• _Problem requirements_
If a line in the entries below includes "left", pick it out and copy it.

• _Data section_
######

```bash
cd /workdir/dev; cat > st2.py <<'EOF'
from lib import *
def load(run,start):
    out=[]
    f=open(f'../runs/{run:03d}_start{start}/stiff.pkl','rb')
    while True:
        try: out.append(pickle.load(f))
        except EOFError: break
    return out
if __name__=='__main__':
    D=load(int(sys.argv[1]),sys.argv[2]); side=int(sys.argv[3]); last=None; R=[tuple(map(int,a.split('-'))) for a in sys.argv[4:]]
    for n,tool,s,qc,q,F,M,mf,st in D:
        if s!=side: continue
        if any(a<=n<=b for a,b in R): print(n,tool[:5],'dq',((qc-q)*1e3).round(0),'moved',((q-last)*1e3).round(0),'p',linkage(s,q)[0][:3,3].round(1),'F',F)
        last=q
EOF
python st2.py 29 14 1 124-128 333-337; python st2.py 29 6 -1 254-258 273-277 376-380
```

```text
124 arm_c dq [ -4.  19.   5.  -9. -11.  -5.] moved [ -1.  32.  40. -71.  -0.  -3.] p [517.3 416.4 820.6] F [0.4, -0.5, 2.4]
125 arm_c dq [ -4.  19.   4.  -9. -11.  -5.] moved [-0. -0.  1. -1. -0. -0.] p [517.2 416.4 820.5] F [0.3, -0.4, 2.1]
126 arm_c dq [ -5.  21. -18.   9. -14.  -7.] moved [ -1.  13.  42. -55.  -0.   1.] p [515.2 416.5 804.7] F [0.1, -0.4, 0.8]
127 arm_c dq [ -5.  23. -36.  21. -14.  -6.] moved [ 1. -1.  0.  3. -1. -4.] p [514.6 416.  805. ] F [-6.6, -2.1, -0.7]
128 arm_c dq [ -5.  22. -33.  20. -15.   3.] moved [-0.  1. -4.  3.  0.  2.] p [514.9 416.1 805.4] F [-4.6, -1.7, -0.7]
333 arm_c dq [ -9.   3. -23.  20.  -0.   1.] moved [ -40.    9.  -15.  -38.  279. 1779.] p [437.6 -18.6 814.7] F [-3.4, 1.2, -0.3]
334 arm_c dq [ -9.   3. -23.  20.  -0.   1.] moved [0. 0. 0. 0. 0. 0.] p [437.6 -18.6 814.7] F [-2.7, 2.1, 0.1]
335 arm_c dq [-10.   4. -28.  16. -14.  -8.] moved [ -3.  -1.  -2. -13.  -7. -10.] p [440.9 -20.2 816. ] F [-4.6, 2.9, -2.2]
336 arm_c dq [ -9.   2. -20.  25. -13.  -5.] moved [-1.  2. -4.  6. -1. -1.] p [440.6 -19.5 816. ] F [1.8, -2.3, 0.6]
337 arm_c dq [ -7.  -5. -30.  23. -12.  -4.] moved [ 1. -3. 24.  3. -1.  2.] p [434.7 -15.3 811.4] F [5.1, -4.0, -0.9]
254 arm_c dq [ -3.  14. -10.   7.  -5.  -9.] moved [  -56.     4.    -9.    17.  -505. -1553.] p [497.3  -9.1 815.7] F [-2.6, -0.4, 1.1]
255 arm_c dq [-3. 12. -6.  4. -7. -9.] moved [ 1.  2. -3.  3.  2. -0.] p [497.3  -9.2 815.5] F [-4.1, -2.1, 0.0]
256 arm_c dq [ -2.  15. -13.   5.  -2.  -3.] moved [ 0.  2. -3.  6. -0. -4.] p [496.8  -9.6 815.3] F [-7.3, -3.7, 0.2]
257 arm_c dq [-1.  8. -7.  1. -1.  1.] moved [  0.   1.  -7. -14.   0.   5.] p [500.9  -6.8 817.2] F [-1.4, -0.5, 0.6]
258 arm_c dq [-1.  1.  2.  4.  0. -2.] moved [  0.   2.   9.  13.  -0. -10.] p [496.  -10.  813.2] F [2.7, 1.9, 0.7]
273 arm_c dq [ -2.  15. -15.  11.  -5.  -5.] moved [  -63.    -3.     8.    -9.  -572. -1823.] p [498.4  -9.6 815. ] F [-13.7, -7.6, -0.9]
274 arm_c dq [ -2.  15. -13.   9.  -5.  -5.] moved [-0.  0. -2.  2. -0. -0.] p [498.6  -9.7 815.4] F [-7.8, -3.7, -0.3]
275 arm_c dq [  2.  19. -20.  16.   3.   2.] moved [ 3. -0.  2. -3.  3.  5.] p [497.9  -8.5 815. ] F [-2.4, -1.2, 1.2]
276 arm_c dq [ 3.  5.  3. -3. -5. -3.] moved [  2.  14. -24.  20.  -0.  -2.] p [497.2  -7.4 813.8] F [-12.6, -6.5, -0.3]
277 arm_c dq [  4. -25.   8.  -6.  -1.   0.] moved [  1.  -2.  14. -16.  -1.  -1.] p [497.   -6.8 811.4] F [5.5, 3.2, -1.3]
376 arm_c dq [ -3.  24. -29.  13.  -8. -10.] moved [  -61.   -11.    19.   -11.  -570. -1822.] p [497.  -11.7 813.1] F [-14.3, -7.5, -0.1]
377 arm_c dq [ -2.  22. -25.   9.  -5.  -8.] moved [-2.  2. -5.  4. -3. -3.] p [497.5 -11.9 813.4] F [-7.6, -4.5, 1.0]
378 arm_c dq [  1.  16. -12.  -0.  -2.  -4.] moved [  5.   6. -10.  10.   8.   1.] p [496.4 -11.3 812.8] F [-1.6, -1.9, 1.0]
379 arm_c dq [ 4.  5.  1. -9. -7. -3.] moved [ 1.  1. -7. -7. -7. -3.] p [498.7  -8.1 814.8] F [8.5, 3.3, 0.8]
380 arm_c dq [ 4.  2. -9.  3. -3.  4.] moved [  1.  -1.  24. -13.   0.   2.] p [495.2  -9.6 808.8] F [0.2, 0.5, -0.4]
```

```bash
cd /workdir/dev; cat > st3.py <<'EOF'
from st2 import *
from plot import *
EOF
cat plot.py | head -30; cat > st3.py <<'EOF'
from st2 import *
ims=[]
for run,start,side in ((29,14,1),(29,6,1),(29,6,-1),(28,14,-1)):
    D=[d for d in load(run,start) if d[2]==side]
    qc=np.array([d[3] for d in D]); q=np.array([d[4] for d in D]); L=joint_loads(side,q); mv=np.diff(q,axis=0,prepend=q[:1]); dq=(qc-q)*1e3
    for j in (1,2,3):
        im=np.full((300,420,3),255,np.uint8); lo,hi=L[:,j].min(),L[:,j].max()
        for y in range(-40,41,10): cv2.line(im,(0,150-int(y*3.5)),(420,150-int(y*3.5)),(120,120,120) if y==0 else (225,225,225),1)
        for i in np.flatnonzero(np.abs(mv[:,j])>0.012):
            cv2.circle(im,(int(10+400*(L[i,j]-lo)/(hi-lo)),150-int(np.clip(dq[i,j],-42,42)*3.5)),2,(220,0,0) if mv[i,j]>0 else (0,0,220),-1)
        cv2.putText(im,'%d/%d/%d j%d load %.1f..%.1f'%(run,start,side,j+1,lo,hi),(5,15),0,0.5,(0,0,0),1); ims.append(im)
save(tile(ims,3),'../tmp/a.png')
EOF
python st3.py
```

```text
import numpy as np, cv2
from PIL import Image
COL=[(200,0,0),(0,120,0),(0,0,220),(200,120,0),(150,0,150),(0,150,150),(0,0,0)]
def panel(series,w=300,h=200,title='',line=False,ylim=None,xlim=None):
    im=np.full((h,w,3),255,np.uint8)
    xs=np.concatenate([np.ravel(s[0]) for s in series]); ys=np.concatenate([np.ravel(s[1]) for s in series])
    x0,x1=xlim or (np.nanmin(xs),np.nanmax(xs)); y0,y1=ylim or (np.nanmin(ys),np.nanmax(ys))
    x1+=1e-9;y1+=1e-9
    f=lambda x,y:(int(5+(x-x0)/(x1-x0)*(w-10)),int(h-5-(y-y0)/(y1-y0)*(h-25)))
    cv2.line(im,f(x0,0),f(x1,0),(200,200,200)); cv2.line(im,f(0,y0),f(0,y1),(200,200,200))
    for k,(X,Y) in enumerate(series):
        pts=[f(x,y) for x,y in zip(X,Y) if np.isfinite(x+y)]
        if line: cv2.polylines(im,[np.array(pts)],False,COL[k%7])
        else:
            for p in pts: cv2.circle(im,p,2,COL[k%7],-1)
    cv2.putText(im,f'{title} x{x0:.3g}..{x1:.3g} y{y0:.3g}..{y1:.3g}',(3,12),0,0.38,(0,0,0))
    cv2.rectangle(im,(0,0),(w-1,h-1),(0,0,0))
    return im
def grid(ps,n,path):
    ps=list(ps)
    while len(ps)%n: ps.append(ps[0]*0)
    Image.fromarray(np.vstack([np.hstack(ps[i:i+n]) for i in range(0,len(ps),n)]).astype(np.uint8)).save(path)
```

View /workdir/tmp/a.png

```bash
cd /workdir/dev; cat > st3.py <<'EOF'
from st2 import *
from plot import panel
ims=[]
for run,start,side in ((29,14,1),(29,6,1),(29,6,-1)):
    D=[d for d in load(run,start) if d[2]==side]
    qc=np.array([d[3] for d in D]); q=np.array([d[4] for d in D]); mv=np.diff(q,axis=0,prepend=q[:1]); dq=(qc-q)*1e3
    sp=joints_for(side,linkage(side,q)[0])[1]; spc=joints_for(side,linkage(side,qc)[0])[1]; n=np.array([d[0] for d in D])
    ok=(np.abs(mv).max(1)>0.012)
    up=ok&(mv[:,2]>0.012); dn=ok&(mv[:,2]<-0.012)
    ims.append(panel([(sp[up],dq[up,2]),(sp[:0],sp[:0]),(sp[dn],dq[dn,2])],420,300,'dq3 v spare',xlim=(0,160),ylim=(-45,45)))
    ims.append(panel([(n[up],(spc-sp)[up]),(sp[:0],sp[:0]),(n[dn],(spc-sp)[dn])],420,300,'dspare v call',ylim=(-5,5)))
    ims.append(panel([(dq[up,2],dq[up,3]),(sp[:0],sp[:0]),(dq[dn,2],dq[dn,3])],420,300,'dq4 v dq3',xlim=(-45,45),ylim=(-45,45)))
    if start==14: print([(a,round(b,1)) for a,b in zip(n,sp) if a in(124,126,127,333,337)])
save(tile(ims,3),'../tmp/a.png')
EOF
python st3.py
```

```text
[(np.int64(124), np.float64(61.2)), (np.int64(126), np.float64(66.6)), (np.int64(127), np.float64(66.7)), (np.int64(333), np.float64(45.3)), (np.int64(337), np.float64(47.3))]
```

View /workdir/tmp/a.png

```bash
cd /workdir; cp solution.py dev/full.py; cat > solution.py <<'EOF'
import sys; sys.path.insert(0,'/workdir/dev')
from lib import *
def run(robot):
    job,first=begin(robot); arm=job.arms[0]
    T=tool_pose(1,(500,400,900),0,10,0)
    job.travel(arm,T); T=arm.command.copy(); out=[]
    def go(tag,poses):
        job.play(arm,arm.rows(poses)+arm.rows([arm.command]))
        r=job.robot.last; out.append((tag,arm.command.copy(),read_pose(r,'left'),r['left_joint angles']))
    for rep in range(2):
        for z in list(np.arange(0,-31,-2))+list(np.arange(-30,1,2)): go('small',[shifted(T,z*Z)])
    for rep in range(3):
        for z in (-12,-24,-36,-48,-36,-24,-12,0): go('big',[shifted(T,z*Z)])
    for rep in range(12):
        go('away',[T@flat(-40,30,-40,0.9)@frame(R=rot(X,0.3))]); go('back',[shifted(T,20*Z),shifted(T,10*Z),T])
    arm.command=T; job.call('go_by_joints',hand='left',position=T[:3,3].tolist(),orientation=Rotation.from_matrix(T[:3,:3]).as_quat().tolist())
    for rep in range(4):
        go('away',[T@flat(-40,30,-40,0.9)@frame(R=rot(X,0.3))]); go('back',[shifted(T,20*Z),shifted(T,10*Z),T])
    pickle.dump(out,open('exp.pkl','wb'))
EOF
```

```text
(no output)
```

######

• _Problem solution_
        r=job.robot.last; out.append((tag,arm.command.copy(),read_pose(r,'left'),r['left_joint angles']))
    arm.command=T; job.call('go_by_joints',hand='left',position=T[:3,3].tolist(),orientation=Rotation.from_matrix(T[:3,:3]).as_quat().tolist())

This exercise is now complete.